Grazie a te per il commento.
…Questa è passione per il proprio lavoro. Complimenti e grazie!
Ciao Tiziana,
grazie anche a te per il complimento. Beh…si..in effetti ci mettiamo la passione dentro. Oltre che quella per il nostro lavoro, ci mettiamo anche quella per lo sviluppo culturale (dal punto di vista aziendale) di imprenditori e aspiranti imprenditori.
Complimenti!!!!!!Davvero tutto chiaro e lineare!Io ho una mia teoria: Più una persona è preparata e capace, più è in grado di spiegare in modo semplice dei concetti anche complessi….lì sta la VERA BRAVURA!!!!Non nell’uso di paroloni!!!
Ciao Mary,
grazie anche a te per i complimenti!!
I paroloni servono solo a rendere incomprensibili le cose, e servono a poco.
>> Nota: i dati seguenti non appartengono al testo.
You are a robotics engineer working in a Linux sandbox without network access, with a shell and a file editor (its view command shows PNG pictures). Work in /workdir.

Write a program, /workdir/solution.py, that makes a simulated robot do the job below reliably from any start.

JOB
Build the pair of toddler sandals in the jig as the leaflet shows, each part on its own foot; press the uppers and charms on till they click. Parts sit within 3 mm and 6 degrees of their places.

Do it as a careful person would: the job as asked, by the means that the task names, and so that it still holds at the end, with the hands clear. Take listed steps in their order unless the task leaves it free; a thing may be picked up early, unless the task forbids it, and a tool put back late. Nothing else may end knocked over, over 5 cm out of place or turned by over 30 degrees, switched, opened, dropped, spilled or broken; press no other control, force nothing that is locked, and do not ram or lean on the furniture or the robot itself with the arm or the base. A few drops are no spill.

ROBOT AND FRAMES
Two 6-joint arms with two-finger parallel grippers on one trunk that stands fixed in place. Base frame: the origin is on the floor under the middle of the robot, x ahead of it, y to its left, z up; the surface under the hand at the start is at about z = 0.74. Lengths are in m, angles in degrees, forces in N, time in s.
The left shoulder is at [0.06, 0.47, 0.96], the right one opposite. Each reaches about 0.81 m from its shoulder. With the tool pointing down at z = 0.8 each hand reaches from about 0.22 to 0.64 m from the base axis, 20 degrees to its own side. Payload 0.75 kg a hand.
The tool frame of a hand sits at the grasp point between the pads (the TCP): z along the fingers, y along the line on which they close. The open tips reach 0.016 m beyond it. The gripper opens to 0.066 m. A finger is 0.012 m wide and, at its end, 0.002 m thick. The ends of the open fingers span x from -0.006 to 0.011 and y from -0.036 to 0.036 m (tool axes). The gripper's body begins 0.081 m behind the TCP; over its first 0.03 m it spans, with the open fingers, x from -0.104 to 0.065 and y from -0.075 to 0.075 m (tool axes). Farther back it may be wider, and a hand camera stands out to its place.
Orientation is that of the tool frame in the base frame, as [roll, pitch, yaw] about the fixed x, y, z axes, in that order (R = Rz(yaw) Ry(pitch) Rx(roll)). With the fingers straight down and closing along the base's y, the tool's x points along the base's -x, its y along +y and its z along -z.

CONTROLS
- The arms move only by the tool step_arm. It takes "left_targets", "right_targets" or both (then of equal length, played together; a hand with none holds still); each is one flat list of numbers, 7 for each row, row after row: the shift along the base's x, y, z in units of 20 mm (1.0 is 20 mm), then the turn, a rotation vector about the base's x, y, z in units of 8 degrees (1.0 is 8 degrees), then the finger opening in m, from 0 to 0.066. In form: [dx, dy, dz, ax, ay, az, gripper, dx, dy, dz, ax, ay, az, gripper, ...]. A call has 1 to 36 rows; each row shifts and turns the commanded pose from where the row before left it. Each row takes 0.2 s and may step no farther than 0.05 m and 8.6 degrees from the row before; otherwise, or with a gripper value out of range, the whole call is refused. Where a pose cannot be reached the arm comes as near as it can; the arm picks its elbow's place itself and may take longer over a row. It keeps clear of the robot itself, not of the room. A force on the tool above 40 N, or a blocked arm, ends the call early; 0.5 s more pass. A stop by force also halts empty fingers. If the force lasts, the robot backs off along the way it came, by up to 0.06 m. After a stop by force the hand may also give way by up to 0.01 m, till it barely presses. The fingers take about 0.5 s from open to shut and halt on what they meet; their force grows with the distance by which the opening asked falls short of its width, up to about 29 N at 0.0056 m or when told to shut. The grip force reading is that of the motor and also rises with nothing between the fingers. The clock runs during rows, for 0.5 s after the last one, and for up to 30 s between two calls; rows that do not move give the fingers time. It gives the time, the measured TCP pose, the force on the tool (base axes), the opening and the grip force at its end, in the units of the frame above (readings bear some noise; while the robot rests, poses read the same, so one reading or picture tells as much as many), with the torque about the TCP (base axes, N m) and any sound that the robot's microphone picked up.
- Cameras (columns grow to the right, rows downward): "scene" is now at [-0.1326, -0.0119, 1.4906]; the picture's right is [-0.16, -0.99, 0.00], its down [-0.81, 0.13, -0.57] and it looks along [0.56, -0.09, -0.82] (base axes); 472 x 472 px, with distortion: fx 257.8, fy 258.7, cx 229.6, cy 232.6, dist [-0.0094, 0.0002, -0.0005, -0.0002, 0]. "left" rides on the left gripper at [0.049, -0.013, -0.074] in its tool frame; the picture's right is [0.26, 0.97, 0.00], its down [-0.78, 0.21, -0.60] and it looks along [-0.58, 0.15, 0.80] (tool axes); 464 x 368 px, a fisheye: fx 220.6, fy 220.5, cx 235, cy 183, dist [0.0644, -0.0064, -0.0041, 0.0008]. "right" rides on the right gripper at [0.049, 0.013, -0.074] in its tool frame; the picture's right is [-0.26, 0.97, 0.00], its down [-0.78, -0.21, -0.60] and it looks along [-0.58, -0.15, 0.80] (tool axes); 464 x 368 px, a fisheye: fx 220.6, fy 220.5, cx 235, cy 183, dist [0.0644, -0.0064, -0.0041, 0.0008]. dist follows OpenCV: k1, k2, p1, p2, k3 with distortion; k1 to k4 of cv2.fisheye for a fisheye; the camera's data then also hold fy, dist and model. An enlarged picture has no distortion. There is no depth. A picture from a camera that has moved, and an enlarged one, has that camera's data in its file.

Soprattutto a chi ti chiede di “spiegare” qualcosa.
Il verbo “spiegare” viene spesso percepito male proprio perchè si ricollega all’esperienza (spesso non proprio bella…) del professorone che “spiega” qualcosa a qualcuno, senza fargli capire molto…
Sarebbero sufficienti solo due cose, per spiegare meglio qualsiasi cosa:
1) conoscere la natura etimologica del verbo “spiegare” che significa “togliere le pieghe”;
2) mettersi nei panni di chi ascolta e necessita di togliere alcune pieghe.
Ma, spesso, l’autocelebrazione di chi “spiega” serve solo ad autocelebrarsi e non a chi ascolta (o legge).
Anche questa “spiegazione” del fenomeno, mi sembra abbastanza semplice da dare e da far comprendere…
Complimenti per la spiegazione efficace e coincisa..ma potrebbe spiegarmi i costi diretti e indiretti in base ai costi a base unica o multipla?
Ciao Peppe,
purtroppo per spiegare l’imputazione dei costi (diretti ed indiretti) in base unica e base multipla servirebbe più spazio di quello che abbiamo a disposizione in questo form per lasciare i commenti, poichè sarebbe necessario fare qualche tabella e qualche calcolo. Altrimenti è praticamente impossibile spiegare a parole e senza esempi una cosa del genere.
Qui posso solo dirti che base unica e base multipla sono dei “riferimenti” che si usano nella prassi per “imputare” i costi diretti ed indiretti a determinati oggetti di calcolo come le ore macchina, o il costo del lavoro o altri ancora.
Magari a breve ci scriviamo un articolo nel BLOG con tanto di esempi che così rimane più facilmente comprensibile.